La validation des deux autres hypothèses fera, par contre, l’objet du sixième chapitre et dernier chapitre de la thèse et dans le cadre duquel nous nous basons sur les résultats de l’analyse descriptive effectuée dans le troisième chapitre, conjointement aux apports de l’enquête empirique, afin de dresser un bilan d’évaluation de l’efficacité du système sectoriel d’innovation en Tunisie en matière de dynamisation des transferts de technologies et de propulsion de l’innovation pharmaceutique locale. La pertinence de ce bilan d’évaluation sera mieux estimée en positionnant le système sectoriel d’innovation en Tunisie par rapport à d’autres pays émergents.

Le choix de ces pays repose concomitamment sur deux ensembles de critères Le premier consiste en ce que l’évolution actuelle de l’industrie pharmaceutique tunisienne présente des caractéristiques (industrielles et législatives i.e. en matière de brevetabilité des médicaments) similaires à celles perçues à l’émergence des industries pharmaceutiques des pays sélectionnés. Récemment, celles-ci réalisent des performances d’innovation croissantes, tant en termes d’attractivité vis-à-vis à des IDE pharmaceutiques de R&D qu’en termes d’innovation endogène ; c’est ce qui correspond au deuxième ensemble des critères sur lequel se base le choix des pays étudiés, à savoir, l’Inde, le Brésil, la Chine et la Jordanie.

Ainsi, dans un premier temps, l’étude de la transition progressive de ces industries pharmaceutiques d’industries imitatrices vers des industries innovation oriented permettra d’estimer son impact sur l’innovation pharmaceutique en Tunisie, au niveau tant statique que dynamique. Dans un second temps, les enseignements qui peuvent être tirés de cette analyse comparative, d’une part, et les conclusions tirées de notre analyse théorique et empirique, d’autre part, sont autant d’éléments qui nous permettront de formuler un ensemble de recommandations qui s’inscriront dans un objectif de consolider les atouts du système d’innovation en Tunisie et d’en suppléer les lacunes. Dans ce sens, nous tentons de conceptualiser un « modèle d’innovation » que pourrait suivre la Tunisie pour impulser l’innovation pharmaceutique locale et accélérer le processus de « décollage » (take off) et éventuellement, le « rattrapage » (catching up) de son système d’innovation.
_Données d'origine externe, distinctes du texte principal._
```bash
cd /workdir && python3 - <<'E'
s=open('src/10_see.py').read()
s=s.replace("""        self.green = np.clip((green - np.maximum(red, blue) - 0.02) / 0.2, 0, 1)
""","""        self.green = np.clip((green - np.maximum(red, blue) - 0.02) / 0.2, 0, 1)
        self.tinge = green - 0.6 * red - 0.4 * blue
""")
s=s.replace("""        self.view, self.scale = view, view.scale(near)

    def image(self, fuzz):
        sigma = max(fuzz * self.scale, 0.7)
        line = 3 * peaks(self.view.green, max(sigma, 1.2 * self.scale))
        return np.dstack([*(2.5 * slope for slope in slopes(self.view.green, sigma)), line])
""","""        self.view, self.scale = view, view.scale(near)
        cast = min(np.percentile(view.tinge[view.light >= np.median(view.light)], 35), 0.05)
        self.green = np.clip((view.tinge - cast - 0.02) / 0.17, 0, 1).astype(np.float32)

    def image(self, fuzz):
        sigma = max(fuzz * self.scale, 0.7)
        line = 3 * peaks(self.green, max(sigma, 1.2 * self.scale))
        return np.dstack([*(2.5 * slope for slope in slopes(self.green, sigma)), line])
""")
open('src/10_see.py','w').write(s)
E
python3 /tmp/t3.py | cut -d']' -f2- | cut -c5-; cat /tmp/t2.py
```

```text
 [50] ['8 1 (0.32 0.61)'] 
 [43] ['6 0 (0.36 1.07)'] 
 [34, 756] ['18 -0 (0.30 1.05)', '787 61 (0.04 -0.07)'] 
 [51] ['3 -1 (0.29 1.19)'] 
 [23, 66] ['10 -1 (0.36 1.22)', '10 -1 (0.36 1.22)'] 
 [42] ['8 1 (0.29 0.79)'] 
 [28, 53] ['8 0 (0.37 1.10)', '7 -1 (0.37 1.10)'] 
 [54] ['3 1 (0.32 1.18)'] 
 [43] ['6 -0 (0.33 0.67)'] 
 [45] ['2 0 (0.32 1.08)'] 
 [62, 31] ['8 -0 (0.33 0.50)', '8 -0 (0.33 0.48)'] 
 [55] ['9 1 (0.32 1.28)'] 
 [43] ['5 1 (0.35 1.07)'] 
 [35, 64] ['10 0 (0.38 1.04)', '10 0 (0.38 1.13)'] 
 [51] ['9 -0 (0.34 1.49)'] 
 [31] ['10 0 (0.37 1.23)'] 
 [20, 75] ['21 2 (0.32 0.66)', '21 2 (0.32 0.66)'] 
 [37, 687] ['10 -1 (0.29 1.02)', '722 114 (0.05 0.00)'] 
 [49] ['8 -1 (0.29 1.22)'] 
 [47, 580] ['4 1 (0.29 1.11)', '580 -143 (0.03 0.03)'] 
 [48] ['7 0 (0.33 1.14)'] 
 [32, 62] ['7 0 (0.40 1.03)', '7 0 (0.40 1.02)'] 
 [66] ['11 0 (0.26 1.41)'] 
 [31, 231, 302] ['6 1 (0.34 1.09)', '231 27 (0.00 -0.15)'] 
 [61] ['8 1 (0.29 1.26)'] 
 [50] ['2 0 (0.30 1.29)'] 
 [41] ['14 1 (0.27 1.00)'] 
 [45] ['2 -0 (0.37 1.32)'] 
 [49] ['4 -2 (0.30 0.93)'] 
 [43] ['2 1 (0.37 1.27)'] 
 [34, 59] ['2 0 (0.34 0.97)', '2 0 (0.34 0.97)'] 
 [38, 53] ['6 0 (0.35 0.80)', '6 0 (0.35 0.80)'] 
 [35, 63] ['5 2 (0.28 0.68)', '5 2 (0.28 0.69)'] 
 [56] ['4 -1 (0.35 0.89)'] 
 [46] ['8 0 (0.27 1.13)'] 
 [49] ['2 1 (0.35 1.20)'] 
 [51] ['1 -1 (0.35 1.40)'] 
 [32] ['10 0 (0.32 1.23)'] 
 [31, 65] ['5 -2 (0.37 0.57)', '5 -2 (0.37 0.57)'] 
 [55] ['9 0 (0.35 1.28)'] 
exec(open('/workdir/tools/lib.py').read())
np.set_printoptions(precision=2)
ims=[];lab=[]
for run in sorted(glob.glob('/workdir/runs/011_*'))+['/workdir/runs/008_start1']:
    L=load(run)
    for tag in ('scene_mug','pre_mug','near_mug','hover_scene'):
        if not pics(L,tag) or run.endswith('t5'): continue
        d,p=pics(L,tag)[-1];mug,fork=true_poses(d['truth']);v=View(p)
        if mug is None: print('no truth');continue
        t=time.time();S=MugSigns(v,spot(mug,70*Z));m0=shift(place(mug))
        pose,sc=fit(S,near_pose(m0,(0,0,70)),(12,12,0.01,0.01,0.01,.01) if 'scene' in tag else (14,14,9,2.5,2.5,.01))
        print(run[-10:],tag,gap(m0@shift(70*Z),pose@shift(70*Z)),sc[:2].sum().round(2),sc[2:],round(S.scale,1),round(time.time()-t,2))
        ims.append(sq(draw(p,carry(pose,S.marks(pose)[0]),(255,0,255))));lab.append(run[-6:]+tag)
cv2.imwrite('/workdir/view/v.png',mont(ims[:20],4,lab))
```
A l’issue de notre étude, et sur la base de conclusions tirées de l’étude théorique et de l’analyse empirique, il sera opportun de discuter la faisabilité et la légitimité de ces recommandations dans un contexte politico-économique local et régional en transformation et qui posent autant d’opportunités que de menaces au développement de l’innovation pharmaceutique et de l’économie tunisienne dans sa globalité.